Medical therapy superior to revascularization in patients with diabetes, CVD

  • November 19, 2013

DALLAS — Data from past and present literature indicate that optimal medical therapy is a proven option for treating patients with diabetes and stable coronary artery disease, according to data presented by William S. Weintraub, MD, FACC, of Christiana Care Health System in Wilmington, Del.

In particular, atherosclerosis is a progressive disease, and diabetes substantially increases the risk for developing vascular disease and vascular events, according to Weintraub.

William S. Weintraub, MD, FACC

William S. Weintraub

“Its pathophysiology is complex and involves endothelial, vascular smooth muscle cell, platelet function and increased prothrombotic factors,” Weintraub said during a symposium on diabetes and cardiovascular disease controversies at AHA 2013.

Diabetes and vascular disease

There are metabolic abnormalities such as decreased bioavailability of nitric oxide, increased oxidative stress and disturbances of intracellular signal transduction, Weintraub said.

“Patients with diabetes are different. These abnormalities contribute at the cellular level, increase atherosclerosis and increase the risk of CV events, making this a complex disease to treat medically and difficult to treat with revascularization,” he said.

Weintraub presented data from the COURAGE trial, which has been criticized for being a trial in patients without the highest risk.

“These are patients for whom we were considering for revascularization with percutaneous coronary intervention vs. medical therapy.
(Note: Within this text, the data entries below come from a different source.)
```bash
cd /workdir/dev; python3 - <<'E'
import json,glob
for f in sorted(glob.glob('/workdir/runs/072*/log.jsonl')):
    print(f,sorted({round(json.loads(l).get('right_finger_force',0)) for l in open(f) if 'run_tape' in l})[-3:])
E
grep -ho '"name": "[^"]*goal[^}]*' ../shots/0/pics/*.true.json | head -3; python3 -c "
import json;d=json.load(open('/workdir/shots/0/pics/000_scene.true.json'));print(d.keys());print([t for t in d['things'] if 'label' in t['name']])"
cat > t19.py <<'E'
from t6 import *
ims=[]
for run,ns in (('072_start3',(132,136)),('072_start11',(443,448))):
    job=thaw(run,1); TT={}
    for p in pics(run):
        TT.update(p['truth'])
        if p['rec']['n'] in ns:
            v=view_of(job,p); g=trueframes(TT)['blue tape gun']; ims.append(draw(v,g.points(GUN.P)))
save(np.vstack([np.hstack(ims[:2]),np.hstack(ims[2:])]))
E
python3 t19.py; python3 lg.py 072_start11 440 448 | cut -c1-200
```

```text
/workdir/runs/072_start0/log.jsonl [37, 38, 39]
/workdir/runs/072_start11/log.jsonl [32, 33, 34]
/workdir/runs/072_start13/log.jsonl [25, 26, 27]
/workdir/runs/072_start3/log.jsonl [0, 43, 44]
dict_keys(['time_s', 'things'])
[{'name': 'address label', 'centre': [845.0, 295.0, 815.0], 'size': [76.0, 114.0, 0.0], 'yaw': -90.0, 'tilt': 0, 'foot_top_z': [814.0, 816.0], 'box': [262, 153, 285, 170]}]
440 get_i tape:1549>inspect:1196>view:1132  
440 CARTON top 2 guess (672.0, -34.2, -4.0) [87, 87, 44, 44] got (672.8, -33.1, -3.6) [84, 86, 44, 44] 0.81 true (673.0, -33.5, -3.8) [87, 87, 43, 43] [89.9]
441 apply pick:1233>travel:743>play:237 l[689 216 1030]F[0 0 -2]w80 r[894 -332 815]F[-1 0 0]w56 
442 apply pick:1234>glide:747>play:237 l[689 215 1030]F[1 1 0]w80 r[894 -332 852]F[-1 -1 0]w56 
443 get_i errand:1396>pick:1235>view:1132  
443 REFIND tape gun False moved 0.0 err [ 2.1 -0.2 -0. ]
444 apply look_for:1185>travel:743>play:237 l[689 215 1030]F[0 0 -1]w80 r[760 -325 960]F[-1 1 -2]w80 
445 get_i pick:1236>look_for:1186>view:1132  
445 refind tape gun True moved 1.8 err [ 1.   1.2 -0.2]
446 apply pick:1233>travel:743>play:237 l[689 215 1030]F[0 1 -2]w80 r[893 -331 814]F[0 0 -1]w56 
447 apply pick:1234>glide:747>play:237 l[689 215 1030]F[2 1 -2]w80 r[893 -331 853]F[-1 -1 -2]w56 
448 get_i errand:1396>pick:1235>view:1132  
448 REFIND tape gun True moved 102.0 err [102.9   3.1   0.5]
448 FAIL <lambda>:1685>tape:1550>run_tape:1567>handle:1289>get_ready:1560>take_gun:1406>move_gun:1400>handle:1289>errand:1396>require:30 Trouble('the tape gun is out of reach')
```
Nonetheless, the event rate if you compare this to recent trials, diabetes was a large subgroup; 34% in COURAGE had diabetes,” Weintraub said.

There were no statistically significant differences between optimal medical therapy and percutaneous coronary intervention (PCI) for the survival free of death from any cause and MI (HR=1.05; 95% CI, 0.87-1.27); no differences in overall survival (HR=0.87; 95% CI, 0.65-1.16); and no difference in freedom from myocardial infarction (HR=1.13; 95% CI, 0.89-1.43), according to data.

Weintraub also cited data from the BARI 2D trial, which compared revascularization with PCI and coronary surgery for patients with diabetes, and the PROSPECT study. He said patients with diabetes have a more diffusive disease when it comes to CV event rates.

Key questions remain

Despite recently published data, Weintraub said the following critical questions remain:

  • Is it ischemia or the vulnerable plaque that predicts future MI?
  • If it is the vulnerable plaque, what is the role of revascularization in stable ischemic heart disease (SIHD)?
  • Can PCI stabilize a vulnerable plaque and prevent rupture and an ensuing event?
  • If PCI can do this, technically, can we find them?
  • Are there special considerations about PCI for patients with diabetes?

Weintraub said coronary artery bypass graft (CABG) in COURAGE and BARI 2D and other trials have shown that it is possible to defer revascularization. However, there is not an established medical necessity to revascularize all patients with SIHD and obstructive disease. He added that there remains uncertainty about revascularization in patients with large ischemic burden.

“Plaque rupture leading to MI does not necessarily occur at sites of obstructive disease,” he said. “It would be, perhaps, appropriate to target revascularization in SIHD for patients at high risk for an event, but the ability to predict events is limited to models.”

Weintraub said it is the responsibility of clinicians to treat risk factors, and therapeutic lifestyles are the true cornerstone of therapy.

For more information:

Weintraub W. AHA Cardiovascular evening symposium: CVES.01. Diabetes and cardiovascular disease: current controversies. Presented at: the American Heart Association Scientific Sessions; Nov. 16-20, 2013; Dallas.

Disclosure: Weintraub reports no relevant financial disclosures.